Una volta si credeva che il Biancospino fosse il corpo trasformato di una strega che si era mutata nella forma di un albero. In realtà è più probabile che gli spiriti visti nel biancospino non fossero streghe mutaforme, ma Driadi o Fate degli alberi.
L’albero o il cespuglio di biancospino fatato ci ricorda la presenza delle Fate che vivono nelle vicinanze.
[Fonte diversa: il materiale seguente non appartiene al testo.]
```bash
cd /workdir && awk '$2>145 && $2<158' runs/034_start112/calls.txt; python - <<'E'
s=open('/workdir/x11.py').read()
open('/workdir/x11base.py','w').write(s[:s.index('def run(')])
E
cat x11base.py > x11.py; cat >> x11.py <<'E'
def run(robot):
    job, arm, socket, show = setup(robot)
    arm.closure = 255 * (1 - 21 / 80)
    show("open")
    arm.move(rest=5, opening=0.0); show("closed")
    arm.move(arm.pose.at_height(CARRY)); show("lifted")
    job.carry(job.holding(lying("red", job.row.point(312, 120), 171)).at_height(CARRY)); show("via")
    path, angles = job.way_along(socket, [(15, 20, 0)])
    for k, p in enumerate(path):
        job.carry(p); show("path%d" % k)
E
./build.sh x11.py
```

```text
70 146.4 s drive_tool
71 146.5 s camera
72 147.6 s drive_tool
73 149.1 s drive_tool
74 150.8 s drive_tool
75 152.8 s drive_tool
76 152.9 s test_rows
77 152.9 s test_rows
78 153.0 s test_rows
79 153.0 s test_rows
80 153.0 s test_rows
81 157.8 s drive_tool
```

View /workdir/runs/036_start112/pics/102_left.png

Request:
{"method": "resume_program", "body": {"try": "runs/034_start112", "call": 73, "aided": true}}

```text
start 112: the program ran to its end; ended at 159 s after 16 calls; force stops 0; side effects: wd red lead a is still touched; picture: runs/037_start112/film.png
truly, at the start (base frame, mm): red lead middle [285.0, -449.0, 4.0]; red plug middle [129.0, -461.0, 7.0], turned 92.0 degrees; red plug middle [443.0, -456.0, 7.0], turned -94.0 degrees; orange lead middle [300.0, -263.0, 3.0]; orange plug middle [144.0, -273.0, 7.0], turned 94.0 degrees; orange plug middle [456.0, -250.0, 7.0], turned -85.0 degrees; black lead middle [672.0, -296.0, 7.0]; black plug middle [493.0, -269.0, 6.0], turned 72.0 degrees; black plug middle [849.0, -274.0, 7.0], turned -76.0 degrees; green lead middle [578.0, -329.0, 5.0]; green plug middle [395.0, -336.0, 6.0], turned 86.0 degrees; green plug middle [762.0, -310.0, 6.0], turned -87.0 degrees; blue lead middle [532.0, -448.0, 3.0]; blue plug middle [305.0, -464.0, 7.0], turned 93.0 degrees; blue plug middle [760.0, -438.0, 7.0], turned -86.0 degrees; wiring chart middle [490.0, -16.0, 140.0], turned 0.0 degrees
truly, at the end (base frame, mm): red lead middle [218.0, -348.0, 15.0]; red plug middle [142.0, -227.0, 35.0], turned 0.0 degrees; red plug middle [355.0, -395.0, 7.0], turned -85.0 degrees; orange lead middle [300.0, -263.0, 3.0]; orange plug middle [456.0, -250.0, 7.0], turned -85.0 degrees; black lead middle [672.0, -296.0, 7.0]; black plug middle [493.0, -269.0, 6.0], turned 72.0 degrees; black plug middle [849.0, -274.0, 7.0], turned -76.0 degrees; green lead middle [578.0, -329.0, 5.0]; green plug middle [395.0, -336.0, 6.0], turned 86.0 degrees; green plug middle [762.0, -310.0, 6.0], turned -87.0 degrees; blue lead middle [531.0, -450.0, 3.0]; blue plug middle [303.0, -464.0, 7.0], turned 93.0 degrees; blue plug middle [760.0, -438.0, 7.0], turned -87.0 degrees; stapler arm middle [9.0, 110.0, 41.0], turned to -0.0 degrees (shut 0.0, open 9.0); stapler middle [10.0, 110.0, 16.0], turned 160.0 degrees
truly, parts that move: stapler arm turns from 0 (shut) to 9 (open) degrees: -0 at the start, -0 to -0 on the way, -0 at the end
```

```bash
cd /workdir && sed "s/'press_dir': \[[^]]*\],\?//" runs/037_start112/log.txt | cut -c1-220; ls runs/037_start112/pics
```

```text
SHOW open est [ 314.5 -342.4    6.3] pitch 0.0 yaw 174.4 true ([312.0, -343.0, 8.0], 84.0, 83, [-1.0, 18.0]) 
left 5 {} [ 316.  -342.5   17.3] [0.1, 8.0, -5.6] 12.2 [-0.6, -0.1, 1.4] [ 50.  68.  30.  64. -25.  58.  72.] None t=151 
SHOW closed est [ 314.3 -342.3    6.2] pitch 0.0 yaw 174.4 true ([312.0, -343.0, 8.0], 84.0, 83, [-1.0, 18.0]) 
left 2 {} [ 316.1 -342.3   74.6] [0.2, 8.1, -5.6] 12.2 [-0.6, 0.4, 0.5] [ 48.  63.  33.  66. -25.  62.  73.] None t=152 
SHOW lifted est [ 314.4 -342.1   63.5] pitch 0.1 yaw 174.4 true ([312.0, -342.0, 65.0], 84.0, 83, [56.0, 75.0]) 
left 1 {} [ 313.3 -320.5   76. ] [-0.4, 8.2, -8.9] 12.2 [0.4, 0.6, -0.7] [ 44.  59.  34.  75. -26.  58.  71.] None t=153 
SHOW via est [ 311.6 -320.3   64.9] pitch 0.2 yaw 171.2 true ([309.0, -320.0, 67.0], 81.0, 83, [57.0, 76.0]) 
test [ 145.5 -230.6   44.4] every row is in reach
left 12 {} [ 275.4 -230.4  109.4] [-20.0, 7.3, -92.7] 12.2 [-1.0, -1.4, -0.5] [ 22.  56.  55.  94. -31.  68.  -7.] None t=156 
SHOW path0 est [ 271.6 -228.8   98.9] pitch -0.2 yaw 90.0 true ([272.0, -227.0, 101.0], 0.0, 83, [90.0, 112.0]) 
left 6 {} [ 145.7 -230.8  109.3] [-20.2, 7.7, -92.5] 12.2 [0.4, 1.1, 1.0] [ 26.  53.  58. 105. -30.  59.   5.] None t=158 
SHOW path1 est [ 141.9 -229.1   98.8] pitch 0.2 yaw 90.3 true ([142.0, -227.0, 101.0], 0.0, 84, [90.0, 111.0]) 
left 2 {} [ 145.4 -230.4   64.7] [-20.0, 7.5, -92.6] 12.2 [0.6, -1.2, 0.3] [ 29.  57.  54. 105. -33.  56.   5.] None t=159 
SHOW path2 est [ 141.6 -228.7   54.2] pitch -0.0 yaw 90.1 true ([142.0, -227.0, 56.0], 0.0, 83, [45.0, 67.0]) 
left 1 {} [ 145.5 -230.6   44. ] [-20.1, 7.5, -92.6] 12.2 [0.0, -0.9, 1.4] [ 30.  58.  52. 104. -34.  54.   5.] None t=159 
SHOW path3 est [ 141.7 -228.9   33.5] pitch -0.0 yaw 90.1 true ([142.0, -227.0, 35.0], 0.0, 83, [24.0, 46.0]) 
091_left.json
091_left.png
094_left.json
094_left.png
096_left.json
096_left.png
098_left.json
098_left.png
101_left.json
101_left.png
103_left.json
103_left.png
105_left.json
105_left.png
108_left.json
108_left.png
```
Il biancospino fatato è sacro ed inviolabile, poiché segna i territori delle Fate, ed il terreno circostante è benedetto dalla sua presenza.
La saggezza popolare ci informa che è pura follia tagliare o danneggiare un biancospino, soprattutto se si tratta di un albero solitario che cresce in uno spazio aperto e segna il confine tra vicini, nei pressi di un pozzo sacro, di un cerchio delle fate o di una casa: abbattere un biancospino porta calamità e disgrazie, in quanto significa disonorare o non rispettare i territori delle Fate che vivono vicino a noi.
Onorando il sacro biancospino, gli abitanti del Mondo di Mezzo acquisiscono la capacità di curare e proteggere la santità di ogni aspetto della vita e, in questo modo, divengono più saggi. I giardini delle Sacerdotesse dell’Antica Religione contenevano almeno un cespuglio di Biancospino.
I Greci si servivano dei rami fioriti per adornare gli altari durante le cerimonie nuziali.

Usi magici del Biancospino:

I romani avevano dedicato questa pianta alla dea Flora che regnava sul mese di Maggio, il mese delle purificazioni e della castità, simboleggiata dal bianco dei fiori, ed era usata per decorare i Pali di Maggio, per accrescere la fertilità ed al medesimo scopo viene ancora oggi usata nei matrimoni, specie in Primavera. 

Utilizzata anche per scacciare il malocchio e la sfortuna, usavano adornare le culle dei neonati con piccoli rami fioriti per proteggerli dagli incantesimi.I pescatori lo portano con sé in un sacchettino di stoffa per assicurarsi un’abbondante pesca.

Indossato, ridona felicità in caso di tristezza o depressione.


Piantato in un vaso o nel giardino di casa, protegge dai fulmini e dagli spiriti malvagi e preserva le case dai danni derivanti dalle tempeste.

Personalità dei nati sotto il segno del Biancospino

Temperamento creativo, mobile, rapido, un po’ infantile. Più che del compagno si innamora dell’amore ma, troppo volubile e curioso per fermarsi a lungo, si lascia sedurre per poi fuggire in cerca di un altro fiore.